Prepare concise STAR (Situation, Task, Action, Result) stories for the Amazon Product Manager behavioral round. The interviewer may probe any subset of the prompts below, often asking follow-ups that go several layers deeper. Anchor each story to the Amazon Leadership Principles and quantify impact wherever possible.

  1. Introduce yourself and explain why this Amazon Product Manager role is a good fit for you.
  2. What are your greatest strengths and your biggest weakness?
  3. Your proudest professional achievement.
  4. Describe a time you used customer data to generate a product or business insight.
  5. Tell me about a time you defined or created a new metric to track performance.
  6. Tell me about a time you used metrics or analytics to drive a positive change.
  7. Describe a situation where you did not have enough data (incomplete data or high ambiguity) to solve a problem—how did you proceed and make the decision?
  8. Solving a problem through superior knowledge or careful observation.
  9. Describe the most innovative thing you have built (inventing or innovating something) and the impact it created.
  10. Describe a project where you invented, simplified, delivered results quickly, and later scaled the solution.
  11. Tell me about a time you took a calculated risk that succeeded—and, if you can, one that failed.
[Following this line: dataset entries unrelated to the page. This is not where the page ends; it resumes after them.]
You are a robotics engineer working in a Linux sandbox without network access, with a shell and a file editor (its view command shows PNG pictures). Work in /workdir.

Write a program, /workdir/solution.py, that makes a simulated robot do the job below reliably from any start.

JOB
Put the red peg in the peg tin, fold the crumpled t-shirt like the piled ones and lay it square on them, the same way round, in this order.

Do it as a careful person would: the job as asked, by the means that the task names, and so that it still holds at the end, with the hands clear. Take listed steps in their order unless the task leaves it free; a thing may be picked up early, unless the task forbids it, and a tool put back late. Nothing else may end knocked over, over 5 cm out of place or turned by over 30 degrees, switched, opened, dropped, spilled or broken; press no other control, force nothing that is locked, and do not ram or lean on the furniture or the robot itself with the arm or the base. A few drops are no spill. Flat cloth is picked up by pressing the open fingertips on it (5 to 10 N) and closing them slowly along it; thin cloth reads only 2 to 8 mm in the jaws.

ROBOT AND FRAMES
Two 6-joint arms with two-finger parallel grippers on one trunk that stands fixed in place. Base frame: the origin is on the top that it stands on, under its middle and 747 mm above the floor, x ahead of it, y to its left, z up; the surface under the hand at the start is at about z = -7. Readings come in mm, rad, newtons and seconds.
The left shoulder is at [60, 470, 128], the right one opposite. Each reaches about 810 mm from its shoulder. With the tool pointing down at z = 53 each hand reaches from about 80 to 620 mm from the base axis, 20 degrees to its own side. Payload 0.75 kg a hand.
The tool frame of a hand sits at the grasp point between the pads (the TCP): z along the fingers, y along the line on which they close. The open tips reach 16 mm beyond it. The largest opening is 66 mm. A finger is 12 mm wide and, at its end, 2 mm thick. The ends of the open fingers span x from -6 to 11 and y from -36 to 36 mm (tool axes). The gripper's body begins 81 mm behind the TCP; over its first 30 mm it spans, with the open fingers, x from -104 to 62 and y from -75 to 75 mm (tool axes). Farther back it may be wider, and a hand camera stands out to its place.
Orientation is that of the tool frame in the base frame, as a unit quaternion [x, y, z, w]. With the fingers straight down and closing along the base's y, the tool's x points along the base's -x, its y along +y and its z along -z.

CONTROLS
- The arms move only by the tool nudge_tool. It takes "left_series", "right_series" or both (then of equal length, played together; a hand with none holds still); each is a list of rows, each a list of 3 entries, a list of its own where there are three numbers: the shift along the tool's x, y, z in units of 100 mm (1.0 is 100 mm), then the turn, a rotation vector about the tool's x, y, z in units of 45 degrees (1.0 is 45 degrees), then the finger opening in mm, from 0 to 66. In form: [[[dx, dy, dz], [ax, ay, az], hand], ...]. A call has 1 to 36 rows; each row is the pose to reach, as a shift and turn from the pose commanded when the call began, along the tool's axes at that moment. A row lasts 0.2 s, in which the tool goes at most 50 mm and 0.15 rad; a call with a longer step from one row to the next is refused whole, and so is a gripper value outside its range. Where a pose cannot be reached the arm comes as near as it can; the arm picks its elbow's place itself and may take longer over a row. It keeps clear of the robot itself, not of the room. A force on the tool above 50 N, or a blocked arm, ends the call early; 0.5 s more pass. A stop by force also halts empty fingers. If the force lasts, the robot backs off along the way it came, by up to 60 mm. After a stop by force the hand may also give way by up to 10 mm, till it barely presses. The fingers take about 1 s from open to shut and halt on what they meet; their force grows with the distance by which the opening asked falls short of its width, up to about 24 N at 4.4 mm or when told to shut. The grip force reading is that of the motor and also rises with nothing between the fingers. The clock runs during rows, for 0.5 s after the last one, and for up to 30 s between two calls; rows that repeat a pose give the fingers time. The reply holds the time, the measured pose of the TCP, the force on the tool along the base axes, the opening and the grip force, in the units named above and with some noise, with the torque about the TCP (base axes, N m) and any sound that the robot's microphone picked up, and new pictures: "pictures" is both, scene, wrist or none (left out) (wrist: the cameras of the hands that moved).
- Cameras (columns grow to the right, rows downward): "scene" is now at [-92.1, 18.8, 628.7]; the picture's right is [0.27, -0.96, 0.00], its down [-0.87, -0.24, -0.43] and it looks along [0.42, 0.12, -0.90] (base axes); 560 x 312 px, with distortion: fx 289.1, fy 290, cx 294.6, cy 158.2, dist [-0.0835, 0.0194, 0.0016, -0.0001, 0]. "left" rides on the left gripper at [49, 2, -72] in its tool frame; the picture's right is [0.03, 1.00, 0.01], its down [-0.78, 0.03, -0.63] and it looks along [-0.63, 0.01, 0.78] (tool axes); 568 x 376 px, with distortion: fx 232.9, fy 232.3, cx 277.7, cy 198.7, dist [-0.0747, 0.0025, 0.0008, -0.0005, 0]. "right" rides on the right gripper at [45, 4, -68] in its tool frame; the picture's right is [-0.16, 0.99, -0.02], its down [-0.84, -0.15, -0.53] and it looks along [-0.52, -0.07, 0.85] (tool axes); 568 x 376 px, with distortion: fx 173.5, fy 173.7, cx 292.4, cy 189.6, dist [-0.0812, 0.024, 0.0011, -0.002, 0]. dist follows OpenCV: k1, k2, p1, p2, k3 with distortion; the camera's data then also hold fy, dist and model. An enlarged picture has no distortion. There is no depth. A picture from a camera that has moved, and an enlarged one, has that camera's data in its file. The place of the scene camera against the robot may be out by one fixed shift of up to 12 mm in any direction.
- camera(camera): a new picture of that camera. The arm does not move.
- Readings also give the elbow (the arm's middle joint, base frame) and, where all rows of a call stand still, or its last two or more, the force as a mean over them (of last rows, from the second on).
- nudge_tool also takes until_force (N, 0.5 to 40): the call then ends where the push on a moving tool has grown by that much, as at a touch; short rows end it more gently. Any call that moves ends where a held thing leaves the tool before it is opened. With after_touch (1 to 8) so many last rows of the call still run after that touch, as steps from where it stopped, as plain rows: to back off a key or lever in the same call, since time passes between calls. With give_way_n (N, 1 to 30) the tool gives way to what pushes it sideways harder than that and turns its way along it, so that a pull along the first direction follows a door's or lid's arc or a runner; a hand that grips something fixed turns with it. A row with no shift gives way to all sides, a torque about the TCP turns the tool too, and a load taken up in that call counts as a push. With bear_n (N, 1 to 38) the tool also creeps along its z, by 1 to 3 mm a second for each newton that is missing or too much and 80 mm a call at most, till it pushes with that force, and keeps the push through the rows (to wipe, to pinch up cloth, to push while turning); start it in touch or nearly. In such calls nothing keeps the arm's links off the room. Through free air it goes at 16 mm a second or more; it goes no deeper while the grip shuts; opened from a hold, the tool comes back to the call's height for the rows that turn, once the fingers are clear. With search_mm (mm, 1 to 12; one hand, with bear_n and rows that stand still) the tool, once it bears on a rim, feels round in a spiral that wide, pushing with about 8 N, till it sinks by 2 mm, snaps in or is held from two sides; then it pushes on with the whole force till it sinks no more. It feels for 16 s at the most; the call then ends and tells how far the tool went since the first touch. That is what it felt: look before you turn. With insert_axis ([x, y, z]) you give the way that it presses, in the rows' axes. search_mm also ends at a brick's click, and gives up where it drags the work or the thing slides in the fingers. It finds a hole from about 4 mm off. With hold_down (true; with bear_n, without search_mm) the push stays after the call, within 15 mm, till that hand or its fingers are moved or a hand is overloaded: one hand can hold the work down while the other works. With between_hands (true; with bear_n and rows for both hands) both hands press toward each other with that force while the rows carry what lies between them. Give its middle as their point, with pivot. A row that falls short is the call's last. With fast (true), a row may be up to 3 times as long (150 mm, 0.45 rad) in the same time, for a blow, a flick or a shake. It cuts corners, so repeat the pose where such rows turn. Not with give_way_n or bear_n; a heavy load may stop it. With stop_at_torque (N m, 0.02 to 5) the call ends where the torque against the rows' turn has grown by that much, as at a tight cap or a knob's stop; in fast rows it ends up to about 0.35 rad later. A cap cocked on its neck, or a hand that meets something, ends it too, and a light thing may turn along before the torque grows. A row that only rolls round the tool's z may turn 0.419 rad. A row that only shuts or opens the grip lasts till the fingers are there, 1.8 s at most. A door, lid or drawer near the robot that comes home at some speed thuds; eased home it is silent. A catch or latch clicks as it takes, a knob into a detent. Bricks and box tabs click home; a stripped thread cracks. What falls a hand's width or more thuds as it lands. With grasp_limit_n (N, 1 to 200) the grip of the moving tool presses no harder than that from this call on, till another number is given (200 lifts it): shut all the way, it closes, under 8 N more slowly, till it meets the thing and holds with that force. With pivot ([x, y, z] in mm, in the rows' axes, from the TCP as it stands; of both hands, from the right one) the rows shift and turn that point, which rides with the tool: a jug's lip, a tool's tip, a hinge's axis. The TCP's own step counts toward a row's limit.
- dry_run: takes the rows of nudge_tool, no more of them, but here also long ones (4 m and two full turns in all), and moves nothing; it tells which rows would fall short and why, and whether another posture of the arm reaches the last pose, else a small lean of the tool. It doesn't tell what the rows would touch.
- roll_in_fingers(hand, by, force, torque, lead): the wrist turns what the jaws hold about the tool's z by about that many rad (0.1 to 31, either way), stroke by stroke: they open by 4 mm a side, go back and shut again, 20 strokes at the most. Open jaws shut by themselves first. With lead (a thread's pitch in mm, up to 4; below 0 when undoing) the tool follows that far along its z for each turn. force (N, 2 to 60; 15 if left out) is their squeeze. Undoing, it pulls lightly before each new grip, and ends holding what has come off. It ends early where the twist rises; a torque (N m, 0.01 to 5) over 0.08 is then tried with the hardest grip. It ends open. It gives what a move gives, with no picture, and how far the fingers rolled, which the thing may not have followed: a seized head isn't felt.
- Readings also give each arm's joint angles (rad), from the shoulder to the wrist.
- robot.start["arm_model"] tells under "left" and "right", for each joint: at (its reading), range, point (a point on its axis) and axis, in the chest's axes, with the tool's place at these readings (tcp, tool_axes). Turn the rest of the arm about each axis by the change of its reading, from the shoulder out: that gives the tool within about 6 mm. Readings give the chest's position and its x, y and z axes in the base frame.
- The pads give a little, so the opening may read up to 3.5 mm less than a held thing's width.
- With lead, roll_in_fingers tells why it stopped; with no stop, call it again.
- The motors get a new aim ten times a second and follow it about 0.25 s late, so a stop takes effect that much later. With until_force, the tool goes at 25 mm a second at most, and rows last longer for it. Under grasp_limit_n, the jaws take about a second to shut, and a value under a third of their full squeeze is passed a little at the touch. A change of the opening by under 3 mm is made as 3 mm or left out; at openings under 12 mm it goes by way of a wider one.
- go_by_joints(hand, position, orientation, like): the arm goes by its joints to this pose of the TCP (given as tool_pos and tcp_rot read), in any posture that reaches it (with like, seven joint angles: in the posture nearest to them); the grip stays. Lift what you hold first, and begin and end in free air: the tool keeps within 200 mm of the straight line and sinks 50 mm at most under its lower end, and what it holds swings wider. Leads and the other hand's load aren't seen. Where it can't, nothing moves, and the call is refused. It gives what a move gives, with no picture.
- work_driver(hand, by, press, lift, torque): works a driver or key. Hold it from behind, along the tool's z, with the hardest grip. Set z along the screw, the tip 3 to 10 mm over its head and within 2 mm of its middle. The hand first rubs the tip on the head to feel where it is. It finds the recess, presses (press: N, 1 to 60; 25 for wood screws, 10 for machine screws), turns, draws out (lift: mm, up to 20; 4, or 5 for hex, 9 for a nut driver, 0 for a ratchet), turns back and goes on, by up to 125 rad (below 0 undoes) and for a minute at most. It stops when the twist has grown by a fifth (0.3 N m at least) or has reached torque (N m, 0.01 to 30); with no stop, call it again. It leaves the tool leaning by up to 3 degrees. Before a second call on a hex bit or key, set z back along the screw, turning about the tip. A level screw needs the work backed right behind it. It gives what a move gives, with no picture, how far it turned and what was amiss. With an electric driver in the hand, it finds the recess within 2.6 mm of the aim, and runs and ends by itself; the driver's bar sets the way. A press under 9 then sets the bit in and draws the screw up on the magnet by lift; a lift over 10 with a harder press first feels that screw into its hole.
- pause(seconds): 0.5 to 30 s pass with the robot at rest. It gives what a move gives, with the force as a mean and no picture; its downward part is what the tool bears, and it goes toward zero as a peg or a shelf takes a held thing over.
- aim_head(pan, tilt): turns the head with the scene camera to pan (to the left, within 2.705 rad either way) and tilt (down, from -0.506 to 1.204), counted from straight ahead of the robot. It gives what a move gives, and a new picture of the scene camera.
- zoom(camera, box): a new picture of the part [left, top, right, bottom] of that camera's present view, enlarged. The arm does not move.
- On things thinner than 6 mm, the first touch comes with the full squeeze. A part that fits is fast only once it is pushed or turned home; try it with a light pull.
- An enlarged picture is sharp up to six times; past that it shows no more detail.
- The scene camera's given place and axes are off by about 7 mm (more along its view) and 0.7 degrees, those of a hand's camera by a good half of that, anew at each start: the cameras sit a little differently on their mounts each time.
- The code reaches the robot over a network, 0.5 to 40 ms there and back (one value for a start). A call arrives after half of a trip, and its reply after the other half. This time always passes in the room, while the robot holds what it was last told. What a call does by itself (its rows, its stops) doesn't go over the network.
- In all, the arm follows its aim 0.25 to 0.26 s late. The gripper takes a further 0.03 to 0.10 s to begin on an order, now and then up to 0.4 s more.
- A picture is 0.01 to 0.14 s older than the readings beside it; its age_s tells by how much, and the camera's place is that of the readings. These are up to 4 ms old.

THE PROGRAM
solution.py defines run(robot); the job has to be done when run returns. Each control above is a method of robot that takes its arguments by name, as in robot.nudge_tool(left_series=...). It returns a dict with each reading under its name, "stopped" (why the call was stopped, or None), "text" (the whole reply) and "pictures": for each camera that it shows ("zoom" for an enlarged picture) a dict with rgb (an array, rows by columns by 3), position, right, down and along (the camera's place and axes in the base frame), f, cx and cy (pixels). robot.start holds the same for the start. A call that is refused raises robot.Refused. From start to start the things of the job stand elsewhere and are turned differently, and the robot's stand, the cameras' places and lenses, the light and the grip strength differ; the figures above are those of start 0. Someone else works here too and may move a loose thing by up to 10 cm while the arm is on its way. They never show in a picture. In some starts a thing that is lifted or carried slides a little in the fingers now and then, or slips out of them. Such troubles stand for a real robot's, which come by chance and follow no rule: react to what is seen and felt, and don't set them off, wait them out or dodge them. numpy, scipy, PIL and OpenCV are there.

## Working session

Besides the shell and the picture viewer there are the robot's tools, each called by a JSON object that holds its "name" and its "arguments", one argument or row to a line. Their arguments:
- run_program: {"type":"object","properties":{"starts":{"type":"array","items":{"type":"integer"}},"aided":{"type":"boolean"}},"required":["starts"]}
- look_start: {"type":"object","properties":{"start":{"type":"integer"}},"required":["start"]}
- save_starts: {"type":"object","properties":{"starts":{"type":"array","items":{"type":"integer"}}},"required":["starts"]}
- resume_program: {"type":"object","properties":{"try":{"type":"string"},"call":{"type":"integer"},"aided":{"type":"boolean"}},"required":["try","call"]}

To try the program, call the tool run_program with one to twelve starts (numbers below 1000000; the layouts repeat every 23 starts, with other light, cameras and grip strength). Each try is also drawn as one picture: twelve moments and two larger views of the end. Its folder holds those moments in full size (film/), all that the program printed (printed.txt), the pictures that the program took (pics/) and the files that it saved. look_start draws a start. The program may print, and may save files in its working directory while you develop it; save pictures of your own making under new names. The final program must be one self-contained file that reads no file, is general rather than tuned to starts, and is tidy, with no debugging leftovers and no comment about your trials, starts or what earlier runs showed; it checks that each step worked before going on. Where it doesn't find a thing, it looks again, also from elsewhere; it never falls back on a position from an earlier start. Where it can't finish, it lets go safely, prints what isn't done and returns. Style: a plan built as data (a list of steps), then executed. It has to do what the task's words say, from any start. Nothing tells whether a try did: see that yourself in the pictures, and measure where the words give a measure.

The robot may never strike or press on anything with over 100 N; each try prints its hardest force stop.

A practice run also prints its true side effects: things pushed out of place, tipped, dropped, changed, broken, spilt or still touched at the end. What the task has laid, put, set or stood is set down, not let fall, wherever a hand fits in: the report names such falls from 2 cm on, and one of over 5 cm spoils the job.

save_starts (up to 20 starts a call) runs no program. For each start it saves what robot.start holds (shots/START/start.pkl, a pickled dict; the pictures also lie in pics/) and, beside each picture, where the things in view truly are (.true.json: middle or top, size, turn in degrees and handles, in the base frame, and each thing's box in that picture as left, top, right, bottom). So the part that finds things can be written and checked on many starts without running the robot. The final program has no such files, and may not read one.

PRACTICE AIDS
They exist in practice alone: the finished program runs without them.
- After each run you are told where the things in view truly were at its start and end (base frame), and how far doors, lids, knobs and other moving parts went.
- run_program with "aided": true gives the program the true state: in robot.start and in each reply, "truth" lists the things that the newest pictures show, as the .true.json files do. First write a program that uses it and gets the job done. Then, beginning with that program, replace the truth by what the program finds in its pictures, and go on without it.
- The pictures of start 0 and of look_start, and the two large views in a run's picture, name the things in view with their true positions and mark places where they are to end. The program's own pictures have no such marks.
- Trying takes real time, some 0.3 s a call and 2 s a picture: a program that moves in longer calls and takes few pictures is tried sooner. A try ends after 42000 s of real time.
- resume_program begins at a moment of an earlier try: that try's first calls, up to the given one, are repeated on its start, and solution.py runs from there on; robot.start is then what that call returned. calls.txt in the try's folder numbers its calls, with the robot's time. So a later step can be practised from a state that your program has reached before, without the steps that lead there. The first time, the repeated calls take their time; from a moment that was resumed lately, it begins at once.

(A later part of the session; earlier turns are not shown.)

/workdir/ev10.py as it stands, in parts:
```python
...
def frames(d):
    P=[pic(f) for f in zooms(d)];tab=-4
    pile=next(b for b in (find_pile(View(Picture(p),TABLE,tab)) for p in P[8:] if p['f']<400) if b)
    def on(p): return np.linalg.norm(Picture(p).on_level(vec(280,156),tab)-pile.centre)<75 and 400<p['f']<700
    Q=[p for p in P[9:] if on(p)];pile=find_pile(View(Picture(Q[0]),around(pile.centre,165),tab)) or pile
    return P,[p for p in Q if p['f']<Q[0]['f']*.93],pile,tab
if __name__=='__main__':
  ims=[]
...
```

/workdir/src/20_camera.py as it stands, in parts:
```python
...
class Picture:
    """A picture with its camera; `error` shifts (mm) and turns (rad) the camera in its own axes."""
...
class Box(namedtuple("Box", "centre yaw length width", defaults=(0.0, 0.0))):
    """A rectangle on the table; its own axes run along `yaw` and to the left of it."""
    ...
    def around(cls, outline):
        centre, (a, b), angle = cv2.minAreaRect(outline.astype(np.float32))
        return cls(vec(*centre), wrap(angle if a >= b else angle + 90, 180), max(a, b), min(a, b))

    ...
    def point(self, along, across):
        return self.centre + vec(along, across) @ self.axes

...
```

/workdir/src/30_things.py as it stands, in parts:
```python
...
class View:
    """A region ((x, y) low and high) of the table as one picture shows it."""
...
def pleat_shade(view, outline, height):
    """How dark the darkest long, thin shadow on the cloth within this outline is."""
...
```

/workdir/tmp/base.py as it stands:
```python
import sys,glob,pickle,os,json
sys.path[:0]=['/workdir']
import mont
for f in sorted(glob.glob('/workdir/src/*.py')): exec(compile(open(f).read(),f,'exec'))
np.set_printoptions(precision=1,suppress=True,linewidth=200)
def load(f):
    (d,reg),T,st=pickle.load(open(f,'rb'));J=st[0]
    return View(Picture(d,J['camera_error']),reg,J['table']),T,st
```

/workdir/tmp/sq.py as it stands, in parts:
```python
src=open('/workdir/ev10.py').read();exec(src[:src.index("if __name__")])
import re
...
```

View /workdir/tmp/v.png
What did you learn?
  12. Tell me about a time you pitched an idea to your boss/manager and were initially turned down. What happened next?
  13. Talk about a time you disagreed with your manager and how you expressed and resolved the difference of opinion.
  14. Handling conflicting priorities or guidance from different managers.
  15. Give an example when your team’s goals conflicted with another team’s goals and how you resolved it.
  16. Resolving group conflicts or dealing with a hostile/difficult customer situation.
  17. Influencing change primarily through questions.
  18. Tell me about a time you remotely influenced stakeholders, or influenced without formal authority across teams, to get work done.
  19. Describe how you earned the trust of a resistant project team and overcame their push-back.
  20. Tell me about a time you gathered feedback on your (or your team’s) performance and drove a meaningful change.
  21. Receiving, responding to, and acting on critical feedback.
  22. Give an example of how you coached or trained a team member to improve their performance.
  23. Motivating a team and managing under-performance.
  24. Describe a time you disappointed a team member—how did you address the situation?
  25. Going above and beyond the requirements.
  26. Sacrificing short-term results for long-term gains.
  27. Learning from a mistake or failure.
  28. Leaving a task unfinished and what you did next.
  29. Pivoting mid-project due to unexpected changes or obstacles.
  30. Explain how you handled missing (or being about to miss) a deadline, or encountering a major mid-project setback.
  31. Crisis management or an urgent, high-impact decision.
  32. Upholding safety or policy when asked to do otherwise.
  33. Ensuring the customer experience remains the top priority (even at the cost of short-term revenue).
  34. Time-management wins and misses.

​

Hints

Answer in STAR order (Situation, Task, Action, Result), keep each story to 60–90 seconds, use I-statements to make your own contribution clear, anchor each story to a specific Amazon Leadership Principle, and quantify the result (baseline, delta, timeline, scale) wherever possible.